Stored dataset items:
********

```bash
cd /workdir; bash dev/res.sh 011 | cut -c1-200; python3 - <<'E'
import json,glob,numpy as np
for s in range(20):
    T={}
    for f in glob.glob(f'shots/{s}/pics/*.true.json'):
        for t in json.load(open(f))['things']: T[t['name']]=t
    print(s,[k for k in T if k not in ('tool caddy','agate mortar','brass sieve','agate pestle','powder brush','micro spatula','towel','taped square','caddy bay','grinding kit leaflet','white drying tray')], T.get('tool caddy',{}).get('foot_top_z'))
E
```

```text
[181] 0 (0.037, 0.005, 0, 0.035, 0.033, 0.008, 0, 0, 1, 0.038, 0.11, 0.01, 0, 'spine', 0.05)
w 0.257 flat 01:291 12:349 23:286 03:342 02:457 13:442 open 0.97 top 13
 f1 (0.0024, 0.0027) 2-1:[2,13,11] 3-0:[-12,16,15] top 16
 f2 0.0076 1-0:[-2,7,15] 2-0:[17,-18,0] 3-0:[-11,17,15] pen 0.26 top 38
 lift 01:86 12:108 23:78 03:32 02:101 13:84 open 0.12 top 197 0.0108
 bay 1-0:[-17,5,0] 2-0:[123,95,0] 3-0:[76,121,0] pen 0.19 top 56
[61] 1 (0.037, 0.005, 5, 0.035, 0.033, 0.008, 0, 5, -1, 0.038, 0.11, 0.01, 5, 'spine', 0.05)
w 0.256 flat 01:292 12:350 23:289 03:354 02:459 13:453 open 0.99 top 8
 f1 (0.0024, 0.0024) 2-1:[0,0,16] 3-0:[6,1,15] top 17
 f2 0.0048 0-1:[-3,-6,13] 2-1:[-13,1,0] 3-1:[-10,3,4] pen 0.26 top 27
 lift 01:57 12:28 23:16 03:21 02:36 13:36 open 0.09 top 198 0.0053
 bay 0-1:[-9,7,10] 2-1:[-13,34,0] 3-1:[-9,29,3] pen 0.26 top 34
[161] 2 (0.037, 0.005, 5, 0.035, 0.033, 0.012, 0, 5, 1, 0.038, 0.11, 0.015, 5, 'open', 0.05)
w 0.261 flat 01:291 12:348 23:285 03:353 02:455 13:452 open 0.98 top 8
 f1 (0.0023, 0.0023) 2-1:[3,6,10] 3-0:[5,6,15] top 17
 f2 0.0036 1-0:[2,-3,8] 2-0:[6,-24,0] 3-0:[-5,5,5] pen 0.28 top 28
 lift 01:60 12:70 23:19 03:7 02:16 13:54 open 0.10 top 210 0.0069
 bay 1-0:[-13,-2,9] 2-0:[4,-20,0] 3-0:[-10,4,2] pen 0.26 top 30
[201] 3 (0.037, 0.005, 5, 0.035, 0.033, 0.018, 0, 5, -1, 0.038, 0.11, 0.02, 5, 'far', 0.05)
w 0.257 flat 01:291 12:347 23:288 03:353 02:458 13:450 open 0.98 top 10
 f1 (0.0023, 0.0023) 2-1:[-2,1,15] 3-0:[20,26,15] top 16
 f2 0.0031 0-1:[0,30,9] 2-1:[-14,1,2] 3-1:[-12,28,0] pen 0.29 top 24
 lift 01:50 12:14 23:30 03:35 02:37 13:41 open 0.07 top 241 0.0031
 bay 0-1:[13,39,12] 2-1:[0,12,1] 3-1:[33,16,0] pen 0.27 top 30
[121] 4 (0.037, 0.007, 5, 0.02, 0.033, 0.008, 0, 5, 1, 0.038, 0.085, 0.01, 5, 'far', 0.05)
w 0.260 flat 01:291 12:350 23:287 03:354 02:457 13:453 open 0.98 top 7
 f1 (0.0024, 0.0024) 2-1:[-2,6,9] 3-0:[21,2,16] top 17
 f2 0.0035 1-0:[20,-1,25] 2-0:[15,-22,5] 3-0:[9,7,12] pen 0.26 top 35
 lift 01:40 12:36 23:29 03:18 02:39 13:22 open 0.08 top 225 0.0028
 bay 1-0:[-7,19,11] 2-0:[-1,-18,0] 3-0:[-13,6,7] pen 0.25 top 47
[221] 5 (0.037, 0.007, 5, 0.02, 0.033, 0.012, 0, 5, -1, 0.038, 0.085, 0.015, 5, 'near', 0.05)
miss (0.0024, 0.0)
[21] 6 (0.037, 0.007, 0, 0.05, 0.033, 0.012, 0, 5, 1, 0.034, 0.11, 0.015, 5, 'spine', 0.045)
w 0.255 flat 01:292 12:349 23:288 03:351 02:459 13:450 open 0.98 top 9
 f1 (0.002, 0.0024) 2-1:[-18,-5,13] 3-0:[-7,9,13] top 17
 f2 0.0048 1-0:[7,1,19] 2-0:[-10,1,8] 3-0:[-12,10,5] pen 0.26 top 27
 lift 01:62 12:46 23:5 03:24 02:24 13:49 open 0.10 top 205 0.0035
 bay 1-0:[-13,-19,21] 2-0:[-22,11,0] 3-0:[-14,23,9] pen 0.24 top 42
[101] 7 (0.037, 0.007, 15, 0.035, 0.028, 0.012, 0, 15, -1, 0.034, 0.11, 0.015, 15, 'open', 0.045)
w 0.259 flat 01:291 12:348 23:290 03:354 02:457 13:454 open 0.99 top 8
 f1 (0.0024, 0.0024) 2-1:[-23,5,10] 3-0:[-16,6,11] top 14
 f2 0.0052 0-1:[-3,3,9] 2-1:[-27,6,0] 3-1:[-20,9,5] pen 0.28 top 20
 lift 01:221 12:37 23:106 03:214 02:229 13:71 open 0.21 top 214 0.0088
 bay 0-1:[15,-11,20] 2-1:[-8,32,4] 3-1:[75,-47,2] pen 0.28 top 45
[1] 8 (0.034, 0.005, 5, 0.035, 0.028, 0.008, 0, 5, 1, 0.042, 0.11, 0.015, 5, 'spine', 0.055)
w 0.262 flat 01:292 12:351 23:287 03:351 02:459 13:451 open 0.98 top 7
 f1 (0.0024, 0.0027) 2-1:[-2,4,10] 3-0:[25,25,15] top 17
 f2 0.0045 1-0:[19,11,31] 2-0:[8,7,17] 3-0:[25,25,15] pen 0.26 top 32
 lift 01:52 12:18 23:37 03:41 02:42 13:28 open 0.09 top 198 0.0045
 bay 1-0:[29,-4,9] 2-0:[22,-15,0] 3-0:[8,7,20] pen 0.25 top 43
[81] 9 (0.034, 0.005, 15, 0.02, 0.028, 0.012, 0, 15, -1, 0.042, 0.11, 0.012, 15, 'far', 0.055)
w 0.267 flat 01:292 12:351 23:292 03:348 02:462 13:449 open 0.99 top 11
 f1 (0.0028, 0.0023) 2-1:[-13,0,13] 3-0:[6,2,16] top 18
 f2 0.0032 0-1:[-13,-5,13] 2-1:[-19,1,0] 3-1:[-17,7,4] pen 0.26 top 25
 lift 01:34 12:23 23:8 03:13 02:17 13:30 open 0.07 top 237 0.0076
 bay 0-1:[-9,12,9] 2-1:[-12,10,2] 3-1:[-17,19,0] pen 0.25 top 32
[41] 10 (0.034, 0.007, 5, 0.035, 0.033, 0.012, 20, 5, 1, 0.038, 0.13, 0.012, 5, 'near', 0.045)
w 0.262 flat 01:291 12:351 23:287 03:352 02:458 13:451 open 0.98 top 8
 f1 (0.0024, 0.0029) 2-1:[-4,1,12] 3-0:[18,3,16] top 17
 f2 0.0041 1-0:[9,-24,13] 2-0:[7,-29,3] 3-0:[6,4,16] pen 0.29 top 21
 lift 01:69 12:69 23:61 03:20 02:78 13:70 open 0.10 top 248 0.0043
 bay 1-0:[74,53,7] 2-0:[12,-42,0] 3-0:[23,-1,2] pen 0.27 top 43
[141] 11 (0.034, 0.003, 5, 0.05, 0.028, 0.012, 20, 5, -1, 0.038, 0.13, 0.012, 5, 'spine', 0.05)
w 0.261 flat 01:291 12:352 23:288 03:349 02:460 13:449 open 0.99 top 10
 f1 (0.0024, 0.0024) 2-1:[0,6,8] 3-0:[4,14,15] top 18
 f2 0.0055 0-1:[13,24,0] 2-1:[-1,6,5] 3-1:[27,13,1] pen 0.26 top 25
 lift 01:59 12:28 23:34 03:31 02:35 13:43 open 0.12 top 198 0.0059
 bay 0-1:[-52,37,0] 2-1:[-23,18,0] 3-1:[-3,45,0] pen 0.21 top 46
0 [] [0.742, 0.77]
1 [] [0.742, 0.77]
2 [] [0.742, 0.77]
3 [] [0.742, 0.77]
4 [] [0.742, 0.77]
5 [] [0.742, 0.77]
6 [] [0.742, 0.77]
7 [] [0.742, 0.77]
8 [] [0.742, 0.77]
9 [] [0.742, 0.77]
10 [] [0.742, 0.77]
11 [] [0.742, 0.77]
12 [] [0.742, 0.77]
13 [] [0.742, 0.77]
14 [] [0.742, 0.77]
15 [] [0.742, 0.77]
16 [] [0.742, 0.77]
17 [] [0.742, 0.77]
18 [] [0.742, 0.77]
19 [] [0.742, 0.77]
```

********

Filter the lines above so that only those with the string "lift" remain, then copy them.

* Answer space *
 lift 01:86 12:108 23:78 03:32 02:101 13:84 open 0.12 top 197 0.0108
 lift 01:57 12:28 23:16 03:21 02:36 13:36 open 0.09 top 198 0.0053
 lift 01:60 12:70 23:19 03:7 02:16 13:54 open 0.10 top 210 0.0069
 lift 01:50 12:14 23:30 03:35 02:37 13:41 open 0.07 top 241 0.0031
 lift 01:40 12:36 23:29 03:18 02:39 13:22 open 0.08 top 225 0.0028
 lift 01:62 12:46 23:5 03:24 02:24 13:49 open 0.10 top 205 0.0035
 lift 01:221 12:37 23:106 03:214 02:229 13:71 open 0.21 top 214 0.0088
 lift 01:52 12:18 23:37 03:41 02:42 13:28 open 0.09 top 198 0.0045
 lift 01:34 12:23 23:8 03:13 02:17 13:30 open 0.07 top 237 0.0076
 lift 01:69 12:69 23:61 03:20 02:78 13:70 open 0.10 top 248 0.0043
 lift 01:59 12:28 23:34 03:31 02:35 13:43 open 0.12 top 198 0.0059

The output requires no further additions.